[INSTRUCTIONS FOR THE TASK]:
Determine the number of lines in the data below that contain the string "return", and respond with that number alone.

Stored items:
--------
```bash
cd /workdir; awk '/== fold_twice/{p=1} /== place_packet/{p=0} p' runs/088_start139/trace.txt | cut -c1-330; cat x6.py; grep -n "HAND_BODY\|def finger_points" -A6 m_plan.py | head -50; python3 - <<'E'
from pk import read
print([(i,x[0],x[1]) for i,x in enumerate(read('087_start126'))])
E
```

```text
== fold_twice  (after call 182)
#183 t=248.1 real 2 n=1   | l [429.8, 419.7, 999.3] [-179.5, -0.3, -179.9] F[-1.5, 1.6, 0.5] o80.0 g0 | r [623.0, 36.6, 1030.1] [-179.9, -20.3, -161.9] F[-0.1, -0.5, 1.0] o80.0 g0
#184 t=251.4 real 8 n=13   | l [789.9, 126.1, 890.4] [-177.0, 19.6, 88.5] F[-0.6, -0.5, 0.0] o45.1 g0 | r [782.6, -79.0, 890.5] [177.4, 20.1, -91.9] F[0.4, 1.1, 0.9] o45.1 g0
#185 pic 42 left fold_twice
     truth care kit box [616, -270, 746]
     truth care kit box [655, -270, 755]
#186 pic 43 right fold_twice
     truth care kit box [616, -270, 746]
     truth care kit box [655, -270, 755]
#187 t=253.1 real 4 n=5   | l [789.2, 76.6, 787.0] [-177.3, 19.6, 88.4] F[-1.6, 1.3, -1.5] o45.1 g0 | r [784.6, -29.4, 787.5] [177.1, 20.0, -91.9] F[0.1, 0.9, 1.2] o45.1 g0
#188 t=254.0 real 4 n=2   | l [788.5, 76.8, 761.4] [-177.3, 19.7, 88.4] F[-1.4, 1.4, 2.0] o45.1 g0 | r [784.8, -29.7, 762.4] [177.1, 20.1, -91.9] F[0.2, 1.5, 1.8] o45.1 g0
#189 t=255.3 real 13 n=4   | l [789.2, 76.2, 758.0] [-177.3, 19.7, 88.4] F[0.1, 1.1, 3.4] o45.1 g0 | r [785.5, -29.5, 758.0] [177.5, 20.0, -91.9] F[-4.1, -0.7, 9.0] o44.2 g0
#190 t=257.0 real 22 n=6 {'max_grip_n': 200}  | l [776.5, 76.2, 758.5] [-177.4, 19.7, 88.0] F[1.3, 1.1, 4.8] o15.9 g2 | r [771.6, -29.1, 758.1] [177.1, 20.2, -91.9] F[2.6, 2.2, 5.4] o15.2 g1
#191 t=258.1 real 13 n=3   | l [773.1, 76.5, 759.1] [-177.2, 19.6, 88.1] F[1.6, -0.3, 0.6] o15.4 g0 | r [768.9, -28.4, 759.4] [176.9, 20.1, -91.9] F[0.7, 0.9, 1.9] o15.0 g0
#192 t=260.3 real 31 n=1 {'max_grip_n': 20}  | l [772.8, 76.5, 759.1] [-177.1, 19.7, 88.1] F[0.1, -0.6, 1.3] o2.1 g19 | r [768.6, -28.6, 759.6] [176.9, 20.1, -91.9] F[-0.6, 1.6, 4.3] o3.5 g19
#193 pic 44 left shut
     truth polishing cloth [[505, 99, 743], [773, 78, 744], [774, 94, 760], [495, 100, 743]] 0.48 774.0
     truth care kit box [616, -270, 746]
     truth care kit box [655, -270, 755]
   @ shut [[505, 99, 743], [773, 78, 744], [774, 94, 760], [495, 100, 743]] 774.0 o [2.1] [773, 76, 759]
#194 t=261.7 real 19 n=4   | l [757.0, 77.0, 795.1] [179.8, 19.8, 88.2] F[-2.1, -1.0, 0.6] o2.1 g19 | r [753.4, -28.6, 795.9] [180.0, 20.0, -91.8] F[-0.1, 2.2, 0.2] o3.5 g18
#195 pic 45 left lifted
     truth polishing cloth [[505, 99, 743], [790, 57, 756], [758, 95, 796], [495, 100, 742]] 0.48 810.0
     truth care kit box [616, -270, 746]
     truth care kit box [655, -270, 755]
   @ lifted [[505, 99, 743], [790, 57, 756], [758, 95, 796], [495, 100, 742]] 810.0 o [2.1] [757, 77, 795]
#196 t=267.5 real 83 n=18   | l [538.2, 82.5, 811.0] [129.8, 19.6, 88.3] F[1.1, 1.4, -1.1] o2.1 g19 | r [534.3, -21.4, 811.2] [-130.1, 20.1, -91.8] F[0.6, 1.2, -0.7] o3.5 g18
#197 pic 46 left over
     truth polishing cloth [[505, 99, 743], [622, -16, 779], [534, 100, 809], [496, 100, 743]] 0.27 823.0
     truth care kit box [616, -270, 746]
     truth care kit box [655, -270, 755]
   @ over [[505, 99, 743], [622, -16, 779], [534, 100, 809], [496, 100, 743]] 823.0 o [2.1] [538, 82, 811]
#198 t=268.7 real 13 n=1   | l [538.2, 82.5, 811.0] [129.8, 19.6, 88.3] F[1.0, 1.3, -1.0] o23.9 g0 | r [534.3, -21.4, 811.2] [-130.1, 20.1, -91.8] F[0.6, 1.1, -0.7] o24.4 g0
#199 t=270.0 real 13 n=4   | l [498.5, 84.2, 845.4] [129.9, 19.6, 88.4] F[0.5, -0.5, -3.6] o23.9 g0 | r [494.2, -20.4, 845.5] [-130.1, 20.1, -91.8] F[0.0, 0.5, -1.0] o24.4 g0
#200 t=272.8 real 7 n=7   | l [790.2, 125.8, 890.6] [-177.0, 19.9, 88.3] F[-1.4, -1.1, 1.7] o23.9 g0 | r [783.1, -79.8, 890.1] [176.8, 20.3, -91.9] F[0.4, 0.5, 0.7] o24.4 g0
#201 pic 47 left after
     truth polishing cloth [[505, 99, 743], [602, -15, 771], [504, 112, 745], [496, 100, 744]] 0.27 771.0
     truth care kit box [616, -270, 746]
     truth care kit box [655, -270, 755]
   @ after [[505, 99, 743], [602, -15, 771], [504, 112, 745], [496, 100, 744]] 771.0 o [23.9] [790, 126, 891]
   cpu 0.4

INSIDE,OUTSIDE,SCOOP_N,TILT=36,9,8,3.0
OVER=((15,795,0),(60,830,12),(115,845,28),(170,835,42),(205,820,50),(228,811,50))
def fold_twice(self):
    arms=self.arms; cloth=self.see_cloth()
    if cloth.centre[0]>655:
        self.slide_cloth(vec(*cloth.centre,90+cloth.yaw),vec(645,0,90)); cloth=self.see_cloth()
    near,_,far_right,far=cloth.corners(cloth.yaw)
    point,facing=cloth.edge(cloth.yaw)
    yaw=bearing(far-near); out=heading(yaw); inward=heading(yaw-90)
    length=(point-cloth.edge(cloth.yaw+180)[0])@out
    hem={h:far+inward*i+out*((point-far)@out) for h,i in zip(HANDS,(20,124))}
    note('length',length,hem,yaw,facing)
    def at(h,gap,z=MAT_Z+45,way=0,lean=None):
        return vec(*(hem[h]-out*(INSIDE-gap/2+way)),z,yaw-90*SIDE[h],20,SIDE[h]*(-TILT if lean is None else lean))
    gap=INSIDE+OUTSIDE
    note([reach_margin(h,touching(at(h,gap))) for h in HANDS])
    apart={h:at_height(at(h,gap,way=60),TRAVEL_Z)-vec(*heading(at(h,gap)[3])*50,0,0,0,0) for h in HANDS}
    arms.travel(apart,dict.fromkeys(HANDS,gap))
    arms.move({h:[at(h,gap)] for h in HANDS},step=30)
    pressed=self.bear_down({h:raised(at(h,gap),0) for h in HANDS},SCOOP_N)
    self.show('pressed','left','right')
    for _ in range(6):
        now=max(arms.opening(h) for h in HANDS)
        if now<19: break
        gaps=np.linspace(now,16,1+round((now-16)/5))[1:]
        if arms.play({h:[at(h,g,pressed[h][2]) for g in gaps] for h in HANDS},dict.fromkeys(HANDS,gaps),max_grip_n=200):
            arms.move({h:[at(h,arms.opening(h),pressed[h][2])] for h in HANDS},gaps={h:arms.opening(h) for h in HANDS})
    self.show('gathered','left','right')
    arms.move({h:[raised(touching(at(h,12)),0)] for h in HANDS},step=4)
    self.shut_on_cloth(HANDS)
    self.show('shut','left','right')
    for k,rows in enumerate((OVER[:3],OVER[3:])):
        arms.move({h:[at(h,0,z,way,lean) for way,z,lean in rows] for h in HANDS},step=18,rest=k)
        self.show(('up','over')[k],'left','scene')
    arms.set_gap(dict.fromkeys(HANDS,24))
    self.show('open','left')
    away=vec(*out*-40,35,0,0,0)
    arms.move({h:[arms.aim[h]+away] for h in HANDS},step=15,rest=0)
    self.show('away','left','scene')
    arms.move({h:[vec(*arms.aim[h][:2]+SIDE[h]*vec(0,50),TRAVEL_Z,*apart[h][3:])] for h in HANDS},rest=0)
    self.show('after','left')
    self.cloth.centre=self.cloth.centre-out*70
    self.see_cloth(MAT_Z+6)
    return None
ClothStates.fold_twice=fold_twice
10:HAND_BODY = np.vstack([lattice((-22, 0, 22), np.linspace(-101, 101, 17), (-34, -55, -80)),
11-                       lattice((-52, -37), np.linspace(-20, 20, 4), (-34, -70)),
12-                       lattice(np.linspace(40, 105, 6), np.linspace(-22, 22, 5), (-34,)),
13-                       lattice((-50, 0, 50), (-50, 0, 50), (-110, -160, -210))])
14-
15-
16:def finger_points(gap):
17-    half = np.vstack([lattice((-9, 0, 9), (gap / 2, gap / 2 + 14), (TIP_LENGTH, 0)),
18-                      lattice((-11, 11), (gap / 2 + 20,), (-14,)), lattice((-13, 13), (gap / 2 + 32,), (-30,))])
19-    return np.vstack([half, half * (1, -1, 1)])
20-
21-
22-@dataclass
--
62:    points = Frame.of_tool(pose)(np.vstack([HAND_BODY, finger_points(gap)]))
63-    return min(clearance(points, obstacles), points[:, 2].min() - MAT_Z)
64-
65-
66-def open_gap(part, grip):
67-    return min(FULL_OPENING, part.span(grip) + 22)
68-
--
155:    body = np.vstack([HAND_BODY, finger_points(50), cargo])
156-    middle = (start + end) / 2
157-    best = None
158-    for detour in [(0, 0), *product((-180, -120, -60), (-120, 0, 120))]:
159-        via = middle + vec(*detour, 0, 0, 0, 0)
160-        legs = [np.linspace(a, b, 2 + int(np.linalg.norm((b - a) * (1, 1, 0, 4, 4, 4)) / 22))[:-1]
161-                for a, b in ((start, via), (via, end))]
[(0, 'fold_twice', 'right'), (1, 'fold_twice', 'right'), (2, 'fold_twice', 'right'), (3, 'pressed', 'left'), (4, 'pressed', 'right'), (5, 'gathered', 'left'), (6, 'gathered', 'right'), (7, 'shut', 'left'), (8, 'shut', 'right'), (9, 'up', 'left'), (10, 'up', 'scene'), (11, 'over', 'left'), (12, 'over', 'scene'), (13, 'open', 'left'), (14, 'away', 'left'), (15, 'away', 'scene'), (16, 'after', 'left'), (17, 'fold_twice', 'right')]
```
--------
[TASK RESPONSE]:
5